Да! Взял все-таки дочь их гордого племени. Вырвал свое!

И был наказан. Его сноровистая, неразговорчивая детдомовка тихо скончалась спустя семь месяцев в родзале третьей городской больницы города Южносибирска. Врачи приказывали, говорили, умоляли — кричи. А она даже глаза не хотела открывать. Так и ушла, наверно, не услышав Ленькиного писка.

Но пометила! Пометила пацана.

Врожденный порок сердца, сказали Ивану доктора, когда он стал его уже пятилетнего таскать по поликлиникам. Все хотел знать, от чего бледный чертенок не носится со всей оравой по двору с мячом. Проклятый род!

Нет, видно на горе только назвал мальчишку, новорожденного, иудским именем, как Сонька того хотела. Ведь все уже, какие еще вопросы? Не прикасайся, беги от них, никаких дел не имей с бесовской нацией.

Так нет же, тянет. И сын себе горбатого нашел.
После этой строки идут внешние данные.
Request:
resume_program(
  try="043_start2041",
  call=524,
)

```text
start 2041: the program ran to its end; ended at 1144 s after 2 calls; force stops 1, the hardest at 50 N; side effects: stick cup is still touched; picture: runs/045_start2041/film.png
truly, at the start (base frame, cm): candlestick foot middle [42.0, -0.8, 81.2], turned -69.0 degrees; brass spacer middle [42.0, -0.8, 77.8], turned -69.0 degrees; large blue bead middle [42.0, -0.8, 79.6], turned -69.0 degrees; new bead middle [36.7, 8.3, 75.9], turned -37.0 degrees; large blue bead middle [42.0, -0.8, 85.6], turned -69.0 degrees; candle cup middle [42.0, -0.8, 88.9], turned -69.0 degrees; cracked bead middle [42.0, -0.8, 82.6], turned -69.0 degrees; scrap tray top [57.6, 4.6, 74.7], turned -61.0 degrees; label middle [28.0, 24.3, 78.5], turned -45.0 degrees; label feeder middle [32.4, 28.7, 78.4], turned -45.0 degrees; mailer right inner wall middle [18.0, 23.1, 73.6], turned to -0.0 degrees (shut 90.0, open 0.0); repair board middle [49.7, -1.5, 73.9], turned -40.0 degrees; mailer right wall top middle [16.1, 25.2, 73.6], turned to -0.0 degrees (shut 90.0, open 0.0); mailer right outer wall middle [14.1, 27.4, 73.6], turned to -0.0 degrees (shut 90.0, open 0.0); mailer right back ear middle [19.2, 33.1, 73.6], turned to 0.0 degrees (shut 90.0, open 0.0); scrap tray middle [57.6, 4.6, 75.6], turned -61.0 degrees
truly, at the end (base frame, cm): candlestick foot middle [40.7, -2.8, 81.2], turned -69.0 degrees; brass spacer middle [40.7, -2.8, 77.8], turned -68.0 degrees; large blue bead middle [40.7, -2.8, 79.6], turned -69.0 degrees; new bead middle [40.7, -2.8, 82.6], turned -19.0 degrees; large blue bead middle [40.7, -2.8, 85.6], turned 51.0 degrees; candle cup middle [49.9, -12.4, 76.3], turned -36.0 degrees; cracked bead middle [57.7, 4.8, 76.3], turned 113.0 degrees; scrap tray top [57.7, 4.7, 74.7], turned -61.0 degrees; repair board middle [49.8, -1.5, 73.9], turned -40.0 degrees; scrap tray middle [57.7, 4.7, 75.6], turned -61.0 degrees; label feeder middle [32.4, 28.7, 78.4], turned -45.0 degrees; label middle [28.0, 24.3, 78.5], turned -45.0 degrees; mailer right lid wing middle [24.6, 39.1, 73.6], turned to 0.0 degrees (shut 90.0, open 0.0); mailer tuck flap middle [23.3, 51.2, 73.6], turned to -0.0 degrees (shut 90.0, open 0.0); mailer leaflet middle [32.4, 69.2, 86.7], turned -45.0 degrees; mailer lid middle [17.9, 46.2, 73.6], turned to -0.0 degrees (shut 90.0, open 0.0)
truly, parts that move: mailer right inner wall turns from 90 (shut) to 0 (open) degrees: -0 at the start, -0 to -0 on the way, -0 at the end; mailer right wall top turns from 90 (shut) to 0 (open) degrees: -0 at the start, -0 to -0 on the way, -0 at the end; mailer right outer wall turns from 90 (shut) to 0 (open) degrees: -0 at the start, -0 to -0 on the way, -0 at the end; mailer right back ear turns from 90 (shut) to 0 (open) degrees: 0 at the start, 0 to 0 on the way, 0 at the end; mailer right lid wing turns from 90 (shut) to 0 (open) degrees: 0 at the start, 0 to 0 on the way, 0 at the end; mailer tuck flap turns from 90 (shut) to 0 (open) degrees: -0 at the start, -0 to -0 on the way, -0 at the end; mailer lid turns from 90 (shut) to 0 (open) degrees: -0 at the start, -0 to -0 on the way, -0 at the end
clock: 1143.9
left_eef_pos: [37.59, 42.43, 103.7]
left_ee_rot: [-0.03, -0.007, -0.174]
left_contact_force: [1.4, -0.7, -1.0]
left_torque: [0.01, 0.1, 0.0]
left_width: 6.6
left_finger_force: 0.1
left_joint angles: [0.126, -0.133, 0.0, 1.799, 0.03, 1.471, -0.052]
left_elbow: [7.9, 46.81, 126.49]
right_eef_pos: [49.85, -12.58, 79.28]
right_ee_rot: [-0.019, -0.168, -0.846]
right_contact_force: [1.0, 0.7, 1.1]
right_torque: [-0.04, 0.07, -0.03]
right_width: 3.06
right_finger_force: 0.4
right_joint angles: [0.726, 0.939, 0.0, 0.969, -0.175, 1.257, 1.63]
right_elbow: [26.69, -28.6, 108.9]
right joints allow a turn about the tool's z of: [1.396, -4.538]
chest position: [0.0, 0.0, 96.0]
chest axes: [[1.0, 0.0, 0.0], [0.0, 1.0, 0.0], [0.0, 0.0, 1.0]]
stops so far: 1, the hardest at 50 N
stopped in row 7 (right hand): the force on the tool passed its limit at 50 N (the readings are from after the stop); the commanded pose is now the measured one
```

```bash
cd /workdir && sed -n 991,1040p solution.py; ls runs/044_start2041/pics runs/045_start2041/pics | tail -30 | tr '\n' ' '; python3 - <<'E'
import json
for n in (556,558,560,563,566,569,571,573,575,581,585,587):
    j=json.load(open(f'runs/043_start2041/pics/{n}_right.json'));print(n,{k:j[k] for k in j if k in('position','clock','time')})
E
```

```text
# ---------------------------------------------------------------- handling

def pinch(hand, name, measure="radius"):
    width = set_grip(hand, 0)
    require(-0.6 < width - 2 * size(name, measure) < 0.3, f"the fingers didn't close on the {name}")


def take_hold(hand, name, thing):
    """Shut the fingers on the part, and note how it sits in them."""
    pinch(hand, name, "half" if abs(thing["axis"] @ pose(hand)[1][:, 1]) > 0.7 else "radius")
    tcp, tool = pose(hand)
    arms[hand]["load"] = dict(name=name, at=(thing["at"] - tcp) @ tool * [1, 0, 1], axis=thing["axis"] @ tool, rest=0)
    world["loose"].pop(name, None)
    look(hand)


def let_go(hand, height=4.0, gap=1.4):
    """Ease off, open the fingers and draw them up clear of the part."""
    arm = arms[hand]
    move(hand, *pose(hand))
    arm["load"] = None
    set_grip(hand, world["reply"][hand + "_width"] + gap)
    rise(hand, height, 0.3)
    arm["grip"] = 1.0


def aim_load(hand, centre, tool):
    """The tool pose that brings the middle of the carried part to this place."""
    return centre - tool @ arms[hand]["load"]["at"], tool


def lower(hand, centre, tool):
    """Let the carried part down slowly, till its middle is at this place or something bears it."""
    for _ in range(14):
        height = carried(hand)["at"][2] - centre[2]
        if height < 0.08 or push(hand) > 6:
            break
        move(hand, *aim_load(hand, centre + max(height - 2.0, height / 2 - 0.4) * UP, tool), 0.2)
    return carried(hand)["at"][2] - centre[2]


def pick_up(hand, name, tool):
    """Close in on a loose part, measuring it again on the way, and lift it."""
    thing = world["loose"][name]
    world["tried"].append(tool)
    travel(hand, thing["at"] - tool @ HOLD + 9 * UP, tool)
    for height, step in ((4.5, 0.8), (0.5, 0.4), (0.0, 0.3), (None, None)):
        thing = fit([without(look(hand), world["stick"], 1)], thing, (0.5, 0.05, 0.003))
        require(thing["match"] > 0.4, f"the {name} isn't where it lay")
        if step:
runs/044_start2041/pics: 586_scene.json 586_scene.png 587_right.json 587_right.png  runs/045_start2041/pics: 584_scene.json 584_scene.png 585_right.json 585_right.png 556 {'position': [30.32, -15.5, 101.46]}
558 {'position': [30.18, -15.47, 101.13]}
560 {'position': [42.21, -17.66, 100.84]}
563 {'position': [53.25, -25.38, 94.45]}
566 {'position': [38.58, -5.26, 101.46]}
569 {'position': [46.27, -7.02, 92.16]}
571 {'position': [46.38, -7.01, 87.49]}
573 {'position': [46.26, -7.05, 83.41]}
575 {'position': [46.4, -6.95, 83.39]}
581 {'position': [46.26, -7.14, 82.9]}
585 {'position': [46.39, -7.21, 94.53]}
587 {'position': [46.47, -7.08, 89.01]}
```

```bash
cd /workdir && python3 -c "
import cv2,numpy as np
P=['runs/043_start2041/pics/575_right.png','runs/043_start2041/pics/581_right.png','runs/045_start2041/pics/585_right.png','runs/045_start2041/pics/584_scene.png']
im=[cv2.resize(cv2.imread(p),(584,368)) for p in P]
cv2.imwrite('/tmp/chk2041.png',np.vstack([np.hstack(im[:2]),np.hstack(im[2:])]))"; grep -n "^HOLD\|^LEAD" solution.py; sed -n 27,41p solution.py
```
В дружки зачислил.

С другой же стороны, не удивительно. В теплом, уютном доме Кузнецовых привечали долговязого буку. Наивная Ида Соломоновна, толина мама, не умела по форме носа и разрезу глаз определять степень родства. Врача-гинеколога всю жизнь, элементарно, переполняло чувство вины. За эскулапов криворуких было стыдно, совесть покоя не давала.

Вот только папа, Ефим Айзикович считал, что это близорукость. Пусть не преступная, но, все равно, не имеющая оправдания. Ведь даже после "тех самых" новогодних танцев, когда он раз и навсегда, для толиной же пользы, отрезал:

— И чтобы этот двоечник с этой секунды в мой дом больше ни ногой! — как поступила Ида Соломоновна? С рациональной точки зрения необъяснимо. Взяла мягко за руку проводника передовых идей, твердо приверженного моральному кодексу строителя коммунизма, посмотрела с укором в цинковые очи и сказала:

— Но, Фима, мы же не можем вот так взять и дверь захлопнуть перед сиротой.